Когда я спросил мнение самого Дмитрия об этом человеке, он лишь красноречиво пожал плечами и ответил:
— Свидетель мог ошибиться.
Хотел ли он этим сказать, что Моффат не смог признать в Васильченко человека, которого заметил ночью, или же ошибся при описании личности преступника, я так и не понял. Судя по документам Васильченко, он был не более опасен, чем любой другой студент литературного факультета Московского университета, и никогда не имел никаких неприятностей с царскими властями.
На следующее утро Дмитрий Соколов в кебе привез меня переодетого в платье Миши Осинского и держащего в руке холщовую сумку с немудреным имуществом в дом на Стэнли-стрит и представил его обитателям.
II
Ватсон, вам доводилось когда-нибудь бывать на Стэнли-стрит и в прилежащих к ней кварталах? Полагаю, что нет. Это совсем не тот район Лондона, который может быть притягателен для случайного прохожего. Сама улица представляет собой длинную полосу обшарпанных лавчонок и ветхих домишек. Она проходит через ту часть Ист-Энда, которая известна своими дешевыми квартирами, притонами самого низкого пошиба и постоялыми дворами, равно как и многочисленными проститутками, предлагающими за жалкие гроши свои сомнительные услуги.

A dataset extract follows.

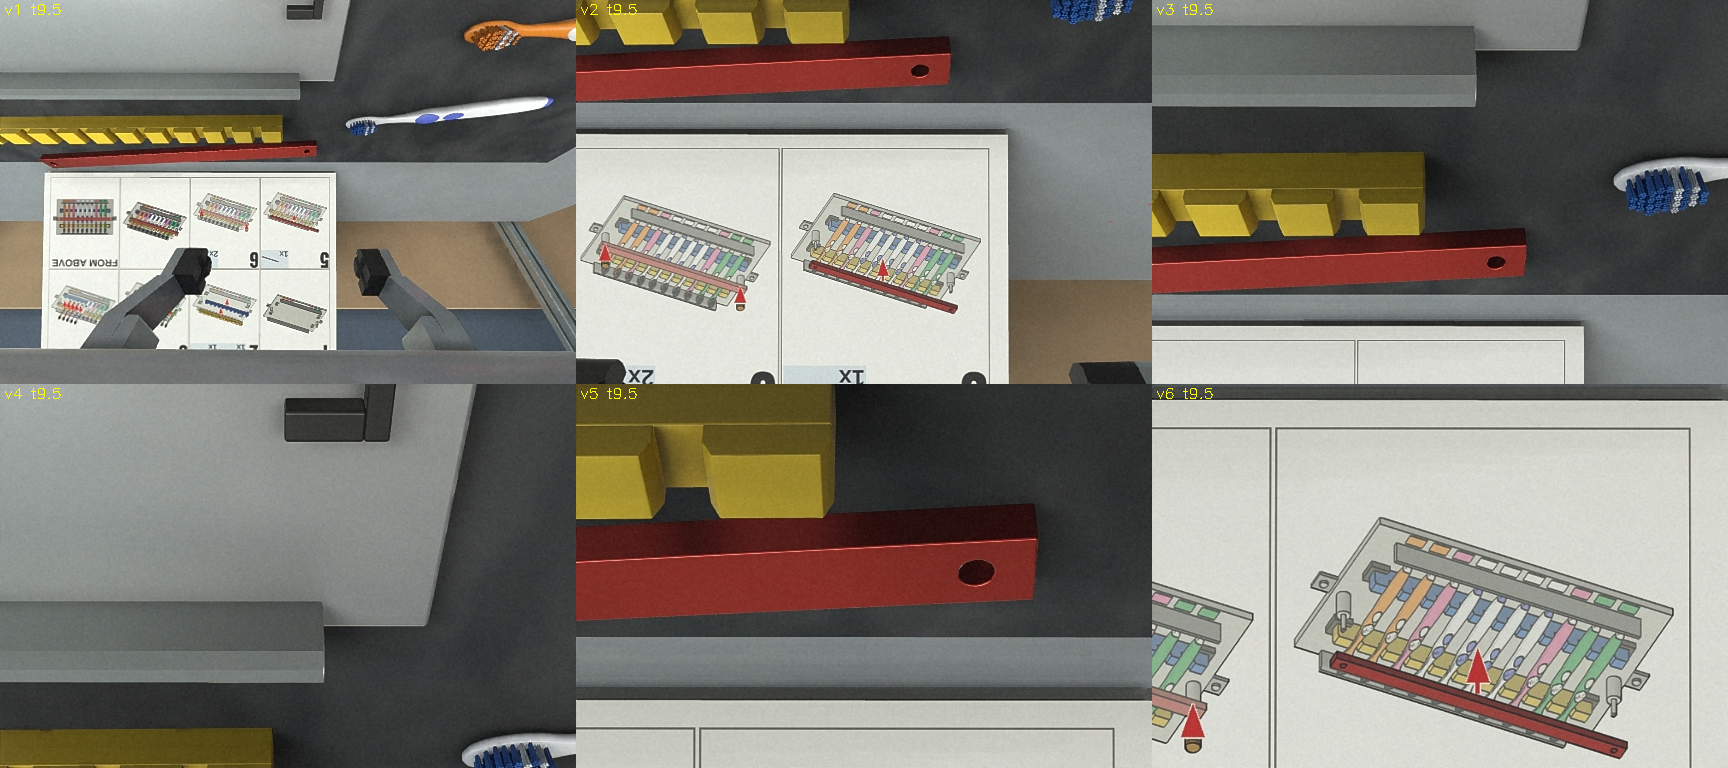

Граф Николай сказал, что мы, англичане, счастливая нация. Возможно, он прав. Тем не менее, мой дорогой Ватсон, мне трудно было в это поверить, когда повсюду на тех улицах я видел лишь беспросветную нужду и отчаянную нищету. Если есть где-нибудь ад на земле, так он находится именно там, где живут босоногие дети и голодные нищие, где мужчины и женщины по десять человек, а то и больше ютятся в одной комнате, где бездомные бродяги спят в подъездах, а банды подростков, как своры бродячих собак, рыщут по улицам, грабят прохожих, чтобы утолить голод, и ночуют под тележками уличных торговцев.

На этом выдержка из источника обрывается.